Publication

Physical activity, smoking, and genetic predisposition to obesity in people from Pakistan: the PROMIS study

Journal Paper/Review - Dec 18, 2015

Units
PubMed
Doi

Citation
Ahmad S, Franks P, Frossard P, Kazmi S, Ahmed F, Lakhani M, Hanif B, Memon F, Rasheed S, Ishaq M, Zaman K, Mallick N, Shah N, Zaidi M, Samuel M, Rasheed A, Renström F, Zhao W, Saleheen D. Physical activity, smoking, and genetic predisposition to obesity in people from Pakistan: the PROMIS study.

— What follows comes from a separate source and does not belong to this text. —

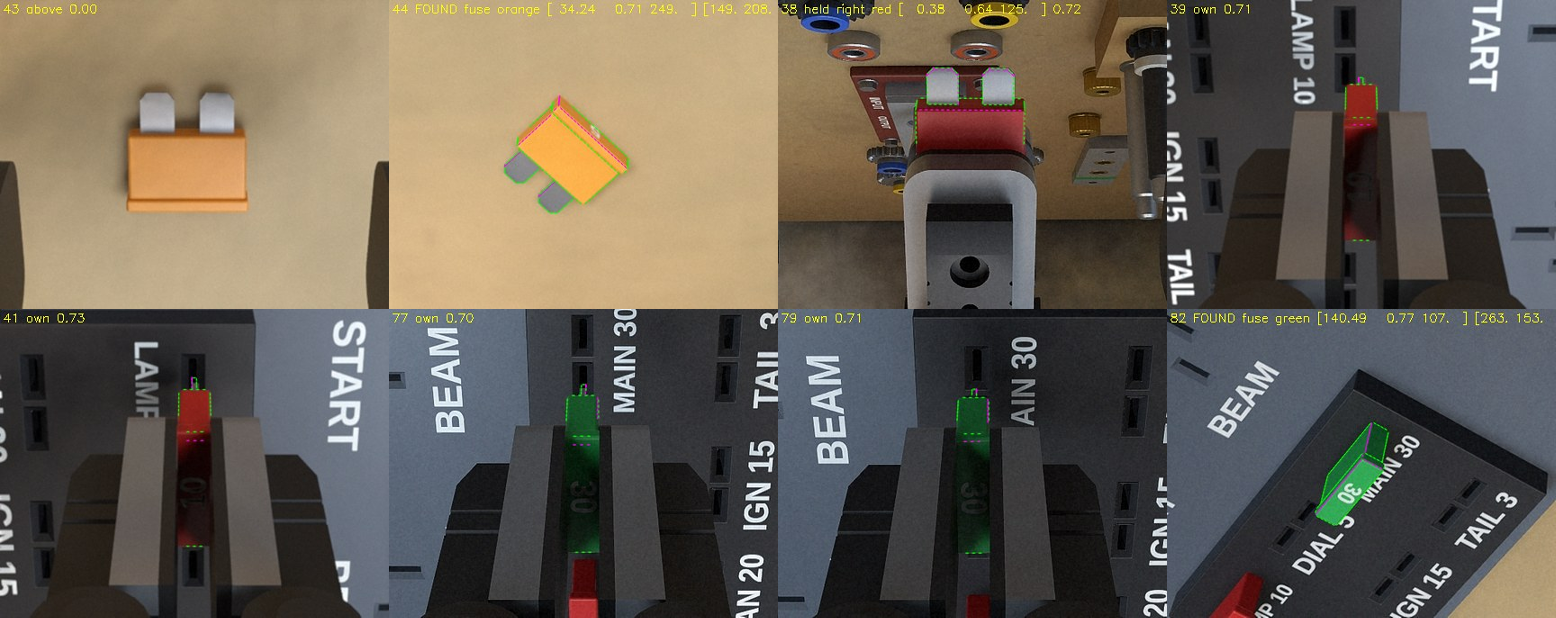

BMC Med Genet 2015; 16:114.
Type
Journal Paper/Review (English)
Journal
BMC Med Genet 2015; 16
Publication Date
Dec 18, 2015
Issn Electronic
1471-2350
Pages
114
Brief description/objective

BACKGROUND
Multiple genetic variants have been reliably associated with obesity-related traits in Europeans, but little is known about their associations and interactions with lifestyle factors in South Asians.

METHODS
In 16,157 Pakistani adults (8232 controls; 7925 diagnosed with myocardial infarction [MI]) enrolled in the PROMIS Study, we tested whether: a) BMI-associated loci, individually or in aggregate (as a genetic risk score--GRS), are associated with BMI; b) physical activity and smoking modify the association of these loci with BMI. Analyses were adjusted for age, age(2), sex, MI (yes/no), and population substructure.

RESULTS
Of 95 SNPs studied here, 73 showed directionally consistent effects on BMI as reported in Europeans. Each additional BMI-raising allele of the GRS was associated with 0.04 (SE = 0.01) kg/m(2) higher BMI (P = 4.5 × 10(-14)). We observed nominal evidence of interactions of CLIP1 rs11583200 (P(interaction) = 0.014), CADM2 rs13078960 (P(interaction) = 0.037) and GALNT10 rs7715256 (P(interaction) = 0.048) with physical activity, and PTBP2 rs11165643 (P(interaction) = 0.045), HIP1 rs1167827 (P(interaction) = 0.015), C6orf106 rs205262 (P(interaction) = 0.032) and GRID1 rs7899106 (P(interaction) = 0.043) with smoking on BMI.

CONCLUSIONS
Most BMI-associated loci have directionally consistent effects on BMI in Pakistanis and Europeans. There were suggestive interactions of established BMI-related SNPs with smoking or physical activity.